- Film poster
- ラブホテル
- Directed by: Shinji Sōmai
- Written by: Takashi Ishii
- Produced by: Yoshiyuki Kaino
- Starring: Minori Terada Noriko Hayami
- Cinematography: Tadashi Miura; Katsuji Oyamada; Noboru Shinoda;
- Edited by: Isao Tomita
- Production companies: Director's Company Nikkatsu
- Release date: August 3, 1985 (Japan);
- Running time: 88 minutes
- Country: Japan
- Language: Japanese

= Love Hotel (1985 film) =

Love Hotel (ラブホテル, Rabu hoteru) is a 1985 Japanese pink film in Nikkatsu's Roman porno series, directed by Shinji Sōmai and starring Noriko Hayami.

==Synopsis==
When businessman Tetsuro Muraki has his company go bankrupt and his wife Ryoko is raped by gangsters who use her body to pay off his debts, he succumbs to despair. He hires a prostitute, Nami, to go with him to a love hotel with sex and suicide in mind.

==Cast==
- Minori Terada (寺田農) as Tetsuro Muraki
- Noriko Hayami as Nami Tsuchiya
- Rie Nakagawa (中川梨絵) as Masayo Ohta
- Kiriko Shimizu (志水季里子) as Ryoko Muraki
- Nobutaka Masutomi (益富信孝) as Kiyoshi Ohta
- Toshinori Omi (尾美としのり) as the Assistant Director
- Kōichi Satō as the Taxi Driver

==Background==
Although director Shinji Sōmai had worked for Nikkatsu in the 1970s and served as an assistant director, this film marked his only work in the Roman porno genre for Nikkatsu. The film was produced by the Directors's Company (ディレクターズ カンパニー), an association of young directors formed in 1982. The screenplay was the work of Takashi Ishii who would later rework the script for his directorial debut, the 1988 film Angel Guts: Red Vertigo.

==Reception==
Jawni Han writing for Metrograph called the film a classic of the Roman Porno genre. Beatrice Loayza of The New York Times said that the director's "[...] exquisite visual compositions (of lonely bedrooms, concrete piers, and nocturnal courtyards) infuse even the film’s racy images with a somber sense of longing and introspection, finding beauty and humanity in the midst of the macabre."

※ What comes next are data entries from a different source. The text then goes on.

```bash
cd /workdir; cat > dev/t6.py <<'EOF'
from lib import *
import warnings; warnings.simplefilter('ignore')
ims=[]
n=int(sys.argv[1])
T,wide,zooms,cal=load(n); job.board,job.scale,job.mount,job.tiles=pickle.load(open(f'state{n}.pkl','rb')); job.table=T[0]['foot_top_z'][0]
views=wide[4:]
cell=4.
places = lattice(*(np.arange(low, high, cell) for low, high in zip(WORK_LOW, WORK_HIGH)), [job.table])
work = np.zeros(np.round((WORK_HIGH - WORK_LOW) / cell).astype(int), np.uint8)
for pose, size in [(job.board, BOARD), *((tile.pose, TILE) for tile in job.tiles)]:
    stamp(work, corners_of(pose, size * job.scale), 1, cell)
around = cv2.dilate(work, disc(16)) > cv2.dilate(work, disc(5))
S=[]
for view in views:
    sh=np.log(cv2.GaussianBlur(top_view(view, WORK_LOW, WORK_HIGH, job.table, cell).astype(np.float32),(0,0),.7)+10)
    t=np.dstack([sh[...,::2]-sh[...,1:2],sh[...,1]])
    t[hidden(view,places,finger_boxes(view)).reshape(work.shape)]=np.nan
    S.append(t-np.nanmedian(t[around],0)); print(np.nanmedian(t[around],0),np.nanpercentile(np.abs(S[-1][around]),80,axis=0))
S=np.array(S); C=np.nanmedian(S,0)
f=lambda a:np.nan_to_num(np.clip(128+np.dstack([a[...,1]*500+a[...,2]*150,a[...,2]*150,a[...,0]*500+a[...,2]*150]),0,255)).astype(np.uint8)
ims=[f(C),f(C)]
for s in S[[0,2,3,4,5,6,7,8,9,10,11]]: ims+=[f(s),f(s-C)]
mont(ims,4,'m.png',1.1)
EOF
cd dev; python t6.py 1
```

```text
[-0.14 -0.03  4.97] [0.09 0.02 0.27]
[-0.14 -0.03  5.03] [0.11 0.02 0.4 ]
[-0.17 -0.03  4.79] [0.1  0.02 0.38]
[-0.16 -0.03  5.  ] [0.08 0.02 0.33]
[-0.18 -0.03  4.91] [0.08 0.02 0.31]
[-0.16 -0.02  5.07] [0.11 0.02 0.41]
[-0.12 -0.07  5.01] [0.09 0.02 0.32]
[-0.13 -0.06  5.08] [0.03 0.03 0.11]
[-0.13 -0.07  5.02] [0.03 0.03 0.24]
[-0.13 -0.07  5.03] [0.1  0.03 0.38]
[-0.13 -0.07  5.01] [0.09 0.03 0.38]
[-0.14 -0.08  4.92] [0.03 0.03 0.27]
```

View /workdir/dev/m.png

==Awards and nominations==
7th Yokohama Film Festival
- Won: Best Film
- Won: Best Director - Shinji Sōmai
- Won: Best Screenplay - Takashi Ishii
- Won: Best Cinematography - Noboru Shinoda
- Won: Best Actor - Minori Terada

The film also won the Nikkatsu in-house award for Best Film of the Year.